Seine Hochachtung vor der Sprache. Da gibt es eine gute Allianz zwischen uns: Sprache ist das, was wir auf dem Theater als allererstes versuchen zu transportieren, nicht nur gesprochene Sprache sondern auch Körpersprache. Voraussetzung dafür ist die Freude an Literatur, und die hat er genauso wie ich.

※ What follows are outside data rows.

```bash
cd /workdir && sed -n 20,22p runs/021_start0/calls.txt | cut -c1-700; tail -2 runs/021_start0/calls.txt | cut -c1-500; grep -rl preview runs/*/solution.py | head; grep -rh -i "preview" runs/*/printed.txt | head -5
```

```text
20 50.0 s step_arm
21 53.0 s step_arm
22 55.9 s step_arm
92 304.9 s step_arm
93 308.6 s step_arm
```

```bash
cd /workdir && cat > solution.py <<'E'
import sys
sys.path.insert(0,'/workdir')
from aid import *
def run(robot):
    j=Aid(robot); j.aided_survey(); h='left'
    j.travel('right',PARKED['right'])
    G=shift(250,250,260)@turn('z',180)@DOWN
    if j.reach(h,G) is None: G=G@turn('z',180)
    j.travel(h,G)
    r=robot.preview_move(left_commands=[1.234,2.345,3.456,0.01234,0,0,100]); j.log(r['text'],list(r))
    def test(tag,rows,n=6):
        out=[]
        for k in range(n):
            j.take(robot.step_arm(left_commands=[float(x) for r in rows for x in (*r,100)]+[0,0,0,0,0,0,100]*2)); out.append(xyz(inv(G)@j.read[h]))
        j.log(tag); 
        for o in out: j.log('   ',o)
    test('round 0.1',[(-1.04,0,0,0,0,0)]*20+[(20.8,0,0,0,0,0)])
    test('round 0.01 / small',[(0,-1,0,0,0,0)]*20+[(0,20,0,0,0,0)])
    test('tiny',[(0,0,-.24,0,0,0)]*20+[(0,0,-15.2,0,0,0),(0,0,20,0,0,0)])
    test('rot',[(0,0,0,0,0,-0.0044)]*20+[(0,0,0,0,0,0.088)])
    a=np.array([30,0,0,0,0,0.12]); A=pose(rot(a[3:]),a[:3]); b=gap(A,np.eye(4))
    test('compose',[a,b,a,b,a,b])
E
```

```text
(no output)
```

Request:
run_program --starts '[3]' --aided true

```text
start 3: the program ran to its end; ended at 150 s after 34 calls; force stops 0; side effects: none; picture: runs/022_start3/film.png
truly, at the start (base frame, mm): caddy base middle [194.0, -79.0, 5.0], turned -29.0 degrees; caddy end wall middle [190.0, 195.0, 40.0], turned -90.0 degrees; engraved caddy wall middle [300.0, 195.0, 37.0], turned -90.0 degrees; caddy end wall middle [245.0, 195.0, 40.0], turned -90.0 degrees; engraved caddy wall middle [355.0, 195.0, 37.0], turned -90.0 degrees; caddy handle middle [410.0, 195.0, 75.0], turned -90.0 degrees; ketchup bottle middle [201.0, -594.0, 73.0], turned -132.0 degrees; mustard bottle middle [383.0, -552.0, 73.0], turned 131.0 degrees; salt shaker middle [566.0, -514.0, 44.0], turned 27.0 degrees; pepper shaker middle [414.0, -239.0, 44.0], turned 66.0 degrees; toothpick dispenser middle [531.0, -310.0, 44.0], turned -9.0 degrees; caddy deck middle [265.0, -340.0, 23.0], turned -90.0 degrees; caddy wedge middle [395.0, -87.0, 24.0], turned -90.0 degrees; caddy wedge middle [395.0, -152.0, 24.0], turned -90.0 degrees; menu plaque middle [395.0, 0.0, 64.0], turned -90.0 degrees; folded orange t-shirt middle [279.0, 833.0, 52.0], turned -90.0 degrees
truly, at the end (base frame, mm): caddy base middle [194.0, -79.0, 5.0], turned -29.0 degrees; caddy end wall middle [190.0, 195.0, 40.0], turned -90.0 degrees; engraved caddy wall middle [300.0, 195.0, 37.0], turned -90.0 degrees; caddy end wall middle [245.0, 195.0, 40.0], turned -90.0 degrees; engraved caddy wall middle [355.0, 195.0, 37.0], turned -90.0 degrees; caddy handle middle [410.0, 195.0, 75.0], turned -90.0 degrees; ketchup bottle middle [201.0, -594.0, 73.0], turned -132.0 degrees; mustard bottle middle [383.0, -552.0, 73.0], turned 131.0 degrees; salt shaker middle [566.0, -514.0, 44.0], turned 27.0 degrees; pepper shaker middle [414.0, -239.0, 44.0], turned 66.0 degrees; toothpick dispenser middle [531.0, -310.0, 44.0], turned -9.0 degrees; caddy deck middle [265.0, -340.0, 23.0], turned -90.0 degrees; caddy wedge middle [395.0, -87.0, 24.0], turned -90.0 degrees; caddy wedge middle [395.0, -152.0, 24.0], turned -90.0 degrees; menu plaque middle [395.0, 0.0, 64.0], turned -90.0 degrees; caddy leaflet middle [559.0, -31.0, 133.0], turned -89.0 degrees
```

Eine Auffälligkeit an ihm als Schauspieler?

Er hat so eine bestimmte Form von Direktheit. Bei ihm fällt das speziell auf, weil er ja etwas von einem intellektuellen Feingeist hat, aber diese Berliner Rotzschnauze, die hat der trotzdem.

Eine Szene, die Sie mit Ulrich Matthes spontan verbinden?

Von allen Begegnungen, die wir im Laufe von zwei gemeinsamen Berliner Arbeiten zusammen erlebt haben, ist mir komischerweise eine private Szene am allerbesten in Erinnerung, aber das ist ja oft so: professionell funktioniert es ganz gut, und dann hat man plötzlich so zwei, drei private Momente, in denen man den Menschen noch mal anders wahrnimmt. Wir haben uns „Brokeback Mountain“ angeguckt und sind danach essen gegangen – für mich ein sehr denkwürdiger Abend in vielerlei Hinsicht.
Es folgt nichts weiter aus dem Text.